Worauf sollten Sie beim Kauf von Laborbekleidung achten?

  • Tätigkeit: Routine, biologisches Labor, Gefahrstofflabor oder labornaher Bereich unterscheiden.
  • Schutzbedarf: normale Berufsbekleidung nicht mit Schutzkleidung/PSA verwechseln.
  • Material: Baumwolle, Mischgewebe und andere Konzepte nach realem Bedarf vergleichen.
  • Waschtemperatur: nur die konkrete Produktfreigabe verwenden.
  • Industriewäsche: nur bei ausdrücklicher Eignung voraussetzen.
  • Passform: Bewegungsfreiheit, Ärmellänge und Gesamtlänge prüfen.
  • Verschluss: Knöpfe oder Druckknöpfe passend zum Arbeitsablauf auswählen.
  • Taschen: nur für dafür geeignete Arbeitsmittel nutzen.
  • Zertifikate: genau prüfen, was tatsächlich zertifiziert beziehungsweise getestet wurde.
  • Gefährdungsbeurteilung: bei Schutzanforderungen immer vor der Produktauswahl berücksichtigen.

Häufige Fragen zur Arbeitskleidung im Labor

Ist jeder Laborkittel persönliche Schutzausrüstung?

Nein. „Laborkittel“ beschreibt häufig Einsatzbereich oder Bauform. Ob ein konkreter Kittel als Schutzkleidung beziehungsweise PSA eingesetzt werden kann, hängt von seiner nachgewiesenen Schutzfunktion und der Gefährdungsbeurteilung ab.

Ist ein Laborkittel im Labor immer vorgeschrieben?

Das hängt vom Labor und der Tätigkeit ab. Für Laboratorien mit biologischen Arbeitsstoffen enthält die TRBA 100 konkrete Anforderungen an Laborkittel beziehungsweise Schutzkleidung. In anderen Laboren ergeben sich die notwendigen Maßnahmen aus der jeweiligen Gefährdungsbeurteilung und den betrieblichen Regeln.

Schützt ein Baumwoll-Laborkittel automatisch vor Chemikalien?

Nein. Eine Faserzusammensetzung wie 100 % Baumwolle ist kein Nachweis für eine definierte Chemikalienschutzwirkung. Wenn Chemikalienschutz erforderlich ist, muss dafür geeignete und entsprechend geprüfte Schutzkleidung ausgewählt werden.

Wie heiß muss ein Laborkittel waschbar sein?

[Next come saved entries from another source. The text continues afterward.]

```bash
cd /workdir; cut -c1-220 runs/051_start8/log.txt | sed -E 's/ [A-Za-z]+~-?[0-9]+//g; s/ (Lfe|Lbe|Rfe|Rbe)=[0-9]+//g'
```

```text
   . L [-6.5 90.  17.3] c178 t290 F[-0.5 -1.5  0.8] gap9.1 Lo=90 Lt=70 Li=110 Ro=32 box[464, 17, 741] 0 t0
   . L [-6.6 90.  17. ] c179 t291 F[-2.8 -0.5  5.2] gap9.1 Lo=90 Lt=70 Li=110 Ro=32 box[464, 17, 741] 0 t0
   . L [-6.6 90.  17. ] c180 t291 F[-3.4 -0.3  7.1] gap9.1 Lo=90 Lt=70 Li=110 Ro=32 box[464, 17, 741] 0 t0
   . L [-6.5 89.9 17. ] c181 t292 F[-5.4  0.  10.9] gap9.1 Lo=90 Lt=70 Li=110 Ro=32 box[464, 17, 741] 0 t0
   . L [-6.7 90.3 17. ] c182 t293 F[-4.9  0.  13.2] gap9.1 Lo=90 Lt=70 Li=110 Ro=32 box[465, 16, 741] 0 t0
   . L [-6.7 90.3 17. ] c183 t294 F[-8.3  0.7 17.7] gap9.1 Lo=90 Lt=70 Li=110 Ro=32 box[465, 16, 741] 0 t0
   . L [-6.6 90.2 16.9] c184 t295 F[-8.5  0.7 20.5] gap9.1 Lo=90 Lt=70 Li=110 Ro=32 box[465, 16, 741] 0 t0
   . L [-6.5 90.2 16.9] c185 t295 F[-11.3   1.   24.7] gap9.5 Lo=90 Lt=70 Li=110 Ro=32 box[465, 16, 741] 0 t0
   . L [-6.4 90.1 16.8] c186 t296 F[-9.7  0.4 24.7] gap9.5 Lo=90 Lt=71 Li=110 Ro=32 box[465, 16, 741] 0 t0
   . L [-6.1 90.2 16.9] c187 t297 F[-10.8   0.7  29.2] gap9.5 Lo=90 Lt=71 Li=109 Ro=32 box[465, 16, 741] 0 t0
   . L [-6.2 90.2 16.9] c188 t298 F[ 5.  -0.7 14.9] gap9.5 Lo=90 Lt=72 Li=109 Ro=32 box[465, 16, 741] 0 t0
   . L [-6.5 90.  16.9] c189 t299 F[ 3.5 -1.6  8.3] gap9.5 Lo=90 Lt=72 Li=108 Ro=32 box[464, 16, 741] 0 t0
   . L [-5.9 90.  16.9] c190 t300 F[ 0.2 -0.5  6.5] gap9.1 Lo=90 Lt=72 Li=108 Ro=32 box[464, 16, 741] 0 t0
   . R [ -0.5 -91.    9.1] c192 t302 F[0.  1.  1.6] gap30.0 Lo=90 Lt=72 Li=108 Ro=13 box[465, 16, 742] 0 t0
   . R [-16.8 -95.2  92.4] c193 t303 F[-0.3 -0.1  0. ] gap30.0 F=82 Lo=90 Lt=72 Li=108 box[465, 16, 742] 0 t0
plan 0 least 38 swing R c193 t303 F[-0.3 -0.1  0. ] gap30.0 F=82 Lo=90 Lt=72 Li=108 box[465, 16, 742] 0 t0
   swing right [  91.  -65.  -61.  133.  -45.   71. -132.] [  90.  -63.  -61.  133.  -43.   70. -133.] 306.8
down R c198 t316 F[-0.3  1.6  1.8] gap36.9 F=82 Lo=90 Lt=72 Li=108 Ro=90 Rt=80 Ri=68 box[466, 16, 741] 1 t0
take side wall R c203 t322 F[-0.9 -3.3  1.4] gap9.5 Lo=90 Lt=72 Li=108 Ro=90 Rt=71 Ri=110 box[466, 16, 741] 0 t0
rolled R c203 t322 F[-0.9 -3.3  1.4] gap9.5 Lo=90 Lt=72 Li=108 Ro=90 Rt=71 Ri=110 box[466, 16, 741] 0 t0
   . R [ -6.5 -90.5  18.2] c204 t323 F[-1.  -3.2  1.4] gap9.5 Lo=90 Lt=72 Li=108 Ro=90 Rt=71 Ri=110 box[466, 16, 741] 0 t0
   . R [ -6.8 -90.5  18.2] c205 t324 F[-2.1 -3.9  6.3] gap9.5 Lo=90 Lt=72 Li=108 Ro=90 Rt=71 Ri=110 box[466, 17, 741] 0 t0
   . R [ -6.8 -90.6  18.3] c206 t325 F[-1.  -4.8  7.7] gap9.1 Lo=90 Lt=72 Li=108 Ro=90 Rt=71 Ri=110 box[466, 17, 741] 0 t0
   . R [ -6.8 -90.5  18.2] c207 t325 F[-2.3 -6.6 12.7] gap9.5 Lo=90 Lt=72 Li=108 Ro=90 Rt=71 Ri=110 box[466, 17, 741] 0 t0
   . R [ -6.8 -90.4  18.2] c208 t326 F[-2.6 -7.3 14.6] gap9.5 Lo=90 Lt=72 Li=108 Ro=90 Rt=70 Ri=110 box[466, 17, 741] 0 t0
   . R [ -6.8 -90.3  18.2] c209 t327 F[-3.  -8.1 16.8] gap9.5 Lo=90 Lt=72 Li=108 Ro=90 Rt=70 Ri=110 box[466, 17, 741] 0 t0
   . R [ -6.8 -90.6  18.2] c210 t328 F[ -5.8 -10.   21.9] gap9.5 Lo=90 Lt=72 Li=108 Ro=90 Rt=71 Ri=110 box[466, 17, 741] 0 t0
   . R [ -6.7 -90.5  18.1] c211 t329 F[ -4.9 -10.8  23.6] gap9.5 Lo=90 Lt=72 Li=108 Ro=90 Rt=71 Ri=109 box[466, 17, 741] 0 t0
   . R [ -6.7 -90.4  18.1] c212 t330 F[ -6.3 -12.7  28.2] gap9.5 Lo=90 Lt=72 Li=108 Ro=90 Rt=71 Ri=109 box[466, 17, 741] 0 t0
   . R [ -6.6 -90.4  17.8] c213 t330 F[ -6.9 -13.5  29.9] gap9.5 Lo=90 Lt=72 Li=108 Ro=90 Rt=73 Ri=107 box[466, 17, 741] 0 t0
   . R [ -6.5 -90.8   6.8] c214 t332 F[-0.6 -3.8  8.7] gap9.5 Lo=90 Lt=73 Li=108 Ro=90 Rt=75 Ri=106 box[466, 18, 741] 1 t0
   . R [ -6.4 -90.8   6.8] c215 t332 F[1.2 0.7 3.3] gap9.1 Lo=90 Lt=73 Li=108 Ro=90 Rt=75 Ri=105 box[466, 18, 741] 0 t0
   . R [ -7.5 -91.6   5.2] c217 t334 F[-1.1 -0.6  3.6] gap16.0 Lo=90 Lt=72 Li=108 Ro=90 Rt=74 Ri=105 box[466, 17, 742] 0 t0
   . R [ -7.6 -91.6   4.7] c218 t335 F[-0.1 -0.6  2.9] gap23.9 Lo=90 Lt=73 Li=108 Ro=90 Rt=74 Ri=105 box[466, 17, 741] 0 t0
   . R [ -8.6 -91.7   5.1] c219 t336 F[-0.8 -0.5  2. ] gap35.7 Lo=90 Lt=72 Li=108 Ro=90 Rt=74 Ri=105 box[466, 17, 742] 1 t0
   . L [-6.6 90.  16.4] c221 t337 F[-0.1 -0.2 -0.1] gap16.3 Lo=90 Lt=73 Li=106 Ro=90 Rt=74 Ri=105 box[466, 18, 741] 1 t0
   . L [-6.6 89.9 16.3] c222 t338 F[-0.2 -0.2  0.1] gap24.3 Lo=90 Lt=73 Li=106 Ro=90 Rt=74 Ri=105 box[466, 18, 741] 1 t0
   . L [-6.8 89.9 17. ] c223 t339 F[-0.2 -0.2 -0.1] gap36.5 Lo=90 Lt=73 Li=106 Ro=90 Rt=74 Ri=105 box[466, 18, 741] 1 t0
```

Es gibt keine für jedes Labor und jeden Kittel einheitliche Temperatur. Die notwendige Aufbereitung richtet sich nach Einsatz und Kontaminationsrisiko; die maximale Waschtemperatur nach der Pflegekennzeichnung des jeweiligen Artikels.

Sind Mischgewebe automatisch industriewäschegeeignet?

Nein. Industriewäsche-Eignung ist eine separate Produkteigenschaft. Beim EXNER 292 ist sie aktuell ausdrücklich angegeben, beim Baumwollkittel 2704 dagegen nicht.

Sind glatte Stoffe automatisch partikel- oder keimabweisend?

Nein. Aus einer glatten Oberfläche allein lässt sich keine definierte Partikel-, Keim- oder Schutzwirkung ableiten. Für Bereiche mit besonderen Anforderungen müssen die dafür relevanten Produkteigenschaften beziehungsweise Prüfungen vorliegen.

Dürfen Proben in der Kitteltasche transportiert werden?

Normale Kitteltaschen sind nicht automatisch für den Transport von Proben, Gefahrstoffen oder kontaminierten Gegenständen vorgesehen. Dafür sind die betrieblich festgelegten Behälter und Transportverfahren zu verwenden.

Was bedeutet OEKO-TEX® STANDARD 100 bei einem Laborkittel?

Die Zertifizierung bedeutet, dass das Textil beziehungsweise seine Bestandteile auf Schadstoffe geprüft wurden. Sie belegt keine Chemikalien-, Biostoff- oder sonstige Schutzfunktion und sagt auch nicht automatisch etwas über Industriewäsche aus.